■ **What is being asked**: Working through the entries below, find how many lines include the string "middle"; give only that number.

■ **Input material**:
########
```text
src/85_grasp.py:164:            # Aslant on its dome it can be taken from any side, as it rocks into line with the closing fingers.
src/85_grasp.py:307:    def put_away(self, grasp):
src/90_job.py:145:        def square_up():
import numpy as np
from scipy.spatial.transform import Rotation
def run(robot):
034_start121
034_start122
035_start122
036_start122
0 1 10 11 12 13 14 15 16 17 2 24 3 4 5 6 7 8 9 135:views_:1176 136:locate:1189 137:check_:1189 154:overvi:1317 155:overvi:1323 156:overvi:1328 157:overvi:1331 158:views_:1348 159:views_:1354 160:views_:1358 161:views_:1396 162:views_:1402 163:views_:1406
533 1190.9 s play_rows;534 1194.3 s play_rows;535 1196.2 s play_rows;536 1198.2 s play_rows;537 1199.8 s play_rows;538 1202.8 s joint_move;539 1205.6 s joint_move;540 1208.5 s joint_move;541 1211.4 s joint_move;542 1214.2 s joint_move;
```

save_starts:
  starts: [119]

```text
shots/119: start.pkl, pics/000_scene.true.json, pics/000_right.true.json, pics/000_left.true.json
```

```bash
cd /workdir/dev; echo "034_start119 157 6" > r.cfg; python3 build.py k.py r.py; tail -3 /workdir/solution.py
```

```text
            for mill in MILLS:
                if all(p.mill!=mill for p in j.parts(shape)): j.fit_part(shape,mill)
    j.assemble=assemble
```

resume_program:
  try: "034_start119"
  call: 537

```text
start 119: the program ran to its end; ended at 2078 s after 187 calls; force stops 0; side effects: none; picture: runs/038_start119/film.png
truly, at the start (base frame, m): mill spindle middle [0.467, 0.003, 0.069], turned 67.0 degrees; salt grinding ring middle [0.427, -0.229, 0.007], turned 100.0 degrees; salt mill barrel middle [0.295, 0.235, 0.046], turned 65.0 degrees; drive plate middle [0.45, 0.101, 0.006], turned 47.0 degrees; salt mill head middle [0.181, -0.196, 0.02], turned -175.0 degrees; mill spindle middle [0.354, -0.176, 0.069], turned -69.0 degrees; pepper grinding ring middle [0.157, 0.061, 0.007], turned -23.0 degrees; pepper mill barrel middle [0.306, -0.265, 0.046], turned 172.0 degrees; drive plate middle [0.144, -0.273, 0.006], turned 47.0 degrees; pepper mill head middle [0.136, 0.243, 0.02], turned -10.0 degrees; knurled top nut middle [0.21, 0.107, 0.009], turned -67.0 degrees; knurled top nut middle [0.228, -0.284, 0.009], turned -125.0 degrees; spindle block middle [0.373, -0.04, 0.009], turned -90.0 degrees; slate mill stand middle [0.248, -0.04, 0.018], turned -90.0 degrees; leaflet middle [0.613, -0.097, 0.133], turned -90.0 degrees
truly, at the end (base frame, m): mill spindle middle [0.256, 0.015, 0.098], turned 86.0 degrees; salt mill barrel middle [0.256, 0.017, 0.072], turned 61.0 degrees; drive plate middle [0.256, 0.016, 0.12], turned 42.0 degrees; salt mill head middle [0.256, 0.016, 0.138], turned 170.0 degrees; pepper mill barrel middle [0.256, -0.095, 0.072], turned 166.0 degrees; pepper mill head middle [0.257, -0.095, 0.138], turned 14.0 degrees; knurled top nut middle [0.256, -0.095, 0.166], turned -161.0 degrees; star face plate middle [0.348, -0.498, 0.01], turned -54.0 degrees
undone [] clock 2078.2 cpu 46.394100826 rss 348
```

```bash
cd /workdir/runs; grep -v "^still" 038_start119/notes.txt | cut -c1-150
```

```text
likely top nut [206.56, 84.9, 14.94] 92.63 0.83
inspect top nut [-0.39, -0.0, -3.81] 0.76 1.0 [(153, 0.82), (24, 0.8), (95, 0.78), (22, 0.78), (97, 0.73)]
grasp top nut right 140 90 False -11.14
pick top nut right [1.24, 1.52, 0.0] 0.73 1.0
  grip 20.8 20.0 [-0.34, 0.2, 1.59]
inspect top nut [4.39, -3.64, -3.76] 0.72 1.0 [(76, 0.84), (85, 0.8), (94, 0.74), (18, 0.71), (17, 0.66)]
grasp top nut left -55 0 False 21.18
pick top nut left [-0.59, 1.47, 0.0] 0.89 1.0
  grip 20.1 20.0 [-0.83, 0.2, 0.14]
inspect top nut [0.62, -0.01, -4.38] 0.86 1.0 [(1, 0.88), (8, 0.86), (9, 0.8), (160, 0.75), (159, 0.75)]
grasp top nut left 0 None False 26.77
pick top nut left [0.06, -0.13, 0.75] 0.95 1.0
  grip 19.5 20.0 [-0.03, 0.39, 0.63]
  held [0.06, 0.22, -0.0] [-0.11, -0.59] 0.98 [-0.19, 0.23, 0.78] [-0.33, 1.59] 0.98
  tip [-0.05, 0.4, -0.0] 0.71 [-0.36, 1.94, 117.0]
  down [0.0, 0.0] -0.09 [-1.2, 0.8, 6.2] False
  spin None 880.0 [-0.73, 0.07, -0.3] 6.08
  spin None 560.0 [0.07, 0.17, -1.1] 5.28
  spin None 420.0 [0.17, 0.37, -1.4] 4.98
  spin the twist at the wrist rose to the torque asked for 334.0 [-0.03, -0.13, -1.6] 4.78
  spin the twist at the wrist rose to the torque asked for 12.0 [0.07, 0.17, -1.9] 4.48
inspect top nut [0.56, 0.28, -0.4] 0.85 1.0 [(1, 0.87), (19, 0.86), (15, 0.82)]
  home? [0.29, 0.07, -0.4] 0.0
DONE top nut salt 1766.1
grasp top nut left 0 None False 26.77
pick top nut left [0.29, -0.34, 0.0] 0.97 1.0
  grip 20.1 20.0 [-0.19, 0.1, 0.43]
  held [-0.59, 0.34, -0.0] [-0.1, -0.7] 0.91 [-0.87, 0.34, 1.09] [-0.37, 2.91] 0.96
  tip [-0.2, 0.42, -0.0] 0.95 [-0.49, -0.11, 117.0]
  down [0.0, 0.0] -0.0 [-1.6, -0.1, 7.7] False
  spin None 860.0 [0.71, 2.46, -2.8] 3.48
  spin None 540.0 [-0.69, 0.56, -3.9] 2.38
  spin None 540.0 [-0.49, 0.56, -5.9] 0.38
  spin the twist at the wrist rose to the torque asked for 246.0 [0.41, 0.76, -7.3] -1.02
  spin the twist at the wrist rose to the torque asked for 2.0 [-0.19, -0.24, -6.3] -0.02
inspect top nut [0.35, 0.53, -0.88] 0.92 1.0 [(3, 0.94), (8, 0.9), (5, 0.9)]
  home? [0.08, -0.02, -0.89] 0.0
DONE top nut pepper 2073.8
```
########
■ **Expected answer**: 2